Meta’s AI division has been busy in recent months finding ways to make concrete production more sustainable and machine translation better. Now one of the company’s ML teams has created a tool that builds realistic musculoskeletal simulations that run up to 4,000 times faster than state-of-the-art prosthetics. According to Meta CEO Mark Zuckerberg, the company can train the models to do things like twirl pens and rotate objects.

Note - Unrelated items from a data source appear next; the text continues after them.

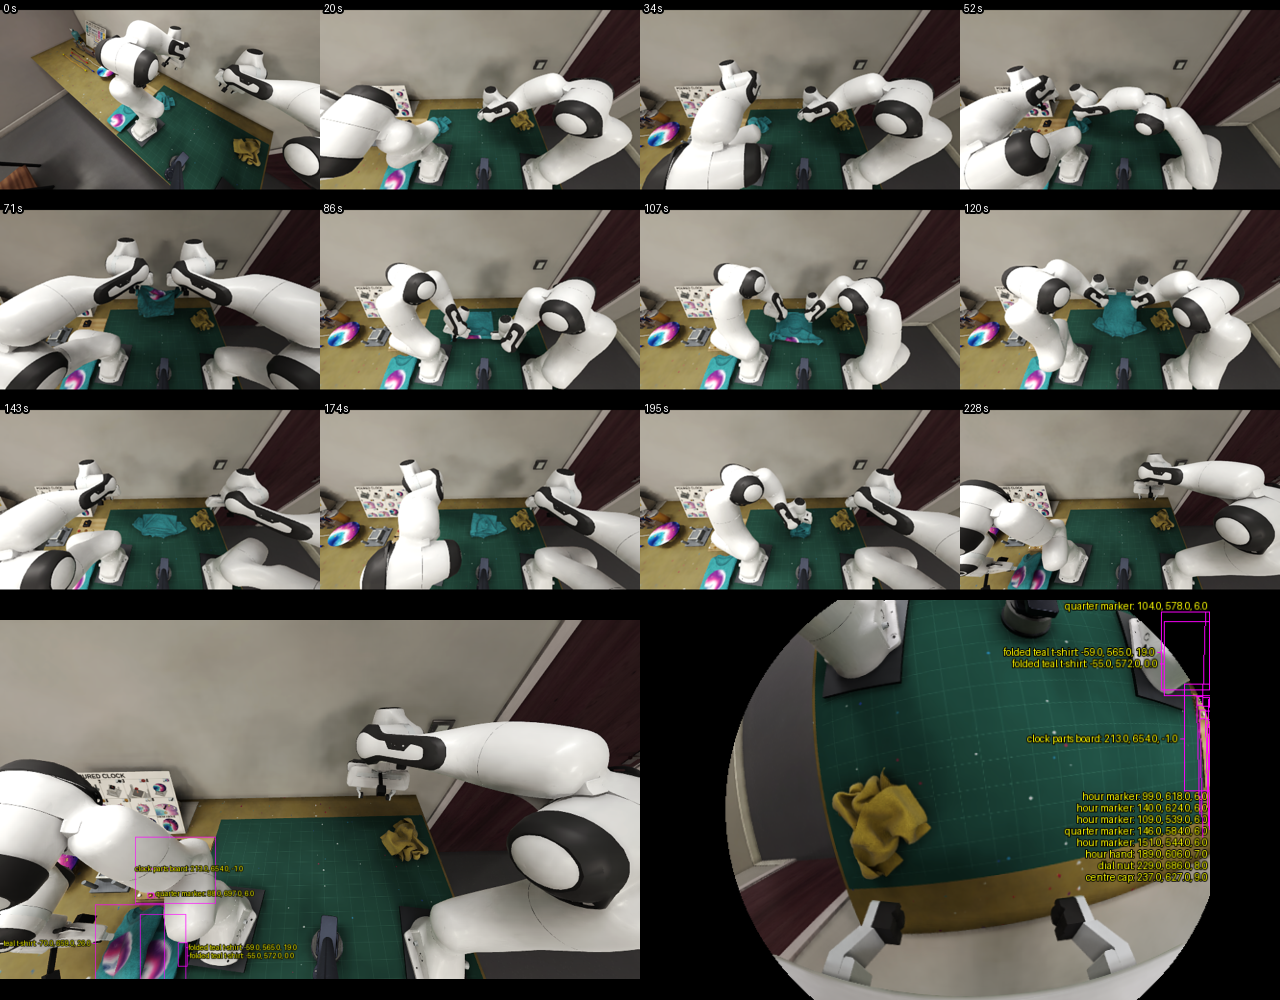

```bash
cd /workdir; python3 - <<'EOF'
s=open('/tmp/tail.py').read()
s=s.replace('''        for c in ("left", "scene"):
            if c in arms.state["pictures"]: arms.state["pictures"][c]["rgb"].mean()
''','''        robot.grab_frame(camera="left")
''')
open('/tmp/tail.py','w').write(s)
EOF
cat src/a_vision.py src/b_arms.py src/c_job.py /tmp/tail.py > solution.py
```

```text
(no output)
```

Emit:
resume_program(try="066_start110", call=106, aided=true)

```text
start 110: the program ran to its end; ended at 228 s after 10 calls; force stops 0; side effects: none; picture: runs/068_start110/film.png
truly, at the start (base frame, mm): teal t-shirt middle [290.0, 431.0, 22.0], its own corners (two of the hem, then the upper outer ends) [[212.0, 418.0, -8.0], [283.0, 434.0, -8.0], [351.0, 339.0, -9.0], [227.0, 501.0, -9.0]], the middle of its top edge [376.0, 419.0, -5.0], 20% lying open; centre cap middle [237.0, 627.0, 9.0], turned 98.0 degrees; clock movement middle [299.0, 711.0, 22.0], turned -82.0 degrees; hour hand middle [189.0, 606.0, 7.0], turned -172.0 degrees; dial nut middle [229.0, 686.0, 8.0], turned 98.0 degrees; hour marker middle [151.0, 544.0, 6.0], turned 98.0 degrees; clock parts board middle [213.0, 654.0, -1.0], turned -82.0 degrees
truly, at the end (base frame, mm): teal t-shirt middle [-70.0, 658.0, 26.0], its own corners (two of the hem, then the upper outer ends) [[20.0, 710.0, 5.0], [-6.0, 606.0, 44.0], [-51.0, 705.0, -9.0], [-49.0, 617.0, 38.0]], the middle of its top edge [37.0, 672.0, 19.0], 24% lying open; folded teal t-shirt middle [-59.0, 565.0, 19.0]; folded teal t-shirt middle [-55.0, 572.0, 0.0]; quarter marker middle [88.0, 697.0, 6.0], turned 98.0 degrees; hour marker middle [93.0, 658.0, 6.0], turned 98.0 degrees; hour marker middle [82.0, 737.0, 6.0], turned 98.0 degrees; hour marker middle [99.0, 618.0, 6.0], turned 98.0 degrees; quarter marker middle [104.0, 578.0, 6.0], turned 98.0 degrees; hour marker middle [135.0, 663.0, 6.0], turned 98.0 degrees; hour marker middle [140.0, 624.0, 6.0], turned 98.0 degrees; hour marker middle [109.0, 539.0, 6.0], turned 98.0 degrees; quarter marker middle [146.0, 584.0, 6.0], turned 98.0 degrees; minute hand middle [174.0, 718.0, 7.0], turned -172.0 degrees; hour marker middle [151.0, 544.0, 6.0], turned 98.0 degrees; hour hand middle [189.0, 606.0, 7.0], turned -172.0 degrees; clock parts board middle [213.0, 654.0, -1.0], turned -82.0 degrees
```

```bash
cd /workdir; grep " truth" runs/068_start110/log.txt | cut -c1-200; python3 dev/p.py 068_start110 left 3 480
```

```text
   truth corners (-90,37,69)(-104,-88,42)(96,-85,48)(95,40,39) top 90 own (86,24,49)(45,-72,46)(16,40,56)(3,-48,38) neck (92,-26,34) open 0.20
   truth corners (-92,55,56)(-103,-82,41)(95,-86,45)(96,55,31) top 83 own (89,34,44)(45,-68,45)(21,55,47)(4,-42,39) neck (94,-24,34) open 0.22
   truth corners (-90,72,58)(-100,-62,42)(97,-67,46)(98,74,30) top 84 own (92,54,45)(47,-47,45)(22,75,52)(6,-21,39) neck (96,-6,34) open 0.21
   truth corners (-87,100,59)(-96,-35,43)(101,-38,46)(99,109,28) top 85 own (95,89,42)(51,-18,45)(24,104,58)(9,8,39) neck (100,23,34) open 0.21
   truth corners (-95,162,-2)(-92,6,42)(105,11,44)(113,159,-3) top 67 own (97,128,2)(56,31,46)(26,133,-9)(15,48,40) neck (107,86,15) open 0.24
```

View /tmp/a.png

Mark Zuckerberg just announced MyoSuite, a new AI platform we developed to build realistic musculoskeletal simulations to help accelerate development of prosthetics. It could also help us build avatars that move more realistically in the metaverse. https://t.co/Q4gVboQGSapic.twitter.com/T27CAbXBg5
— Meta Newsroom (@MetaNewsroom) May 23, 2022
At the moment, Meta sees the platform’s usefulness in two different ways. To start, there’s the obvious metaverse angle. Zuckerberg suggests MyoSuite could help the company develop more realistic avatars for applications like Horizon Worlds. Another more interesting use case could see researchers tapping the platform to develop new prosthetics, as well as novel surgery and rehabilitation techniques. To that end, Meta says it plans to open-source the model.
Meta isn’t the first company to think to use AI to improve prosthetics. Back in 2019, an independent team of researchers created a machine learning system that allowed them to quickly tune a robotic knee to an individual patient. That same year, Intel unveiled a “neuromorphic” deep-learning chip that the company said would make prosthetic limbs more efficient.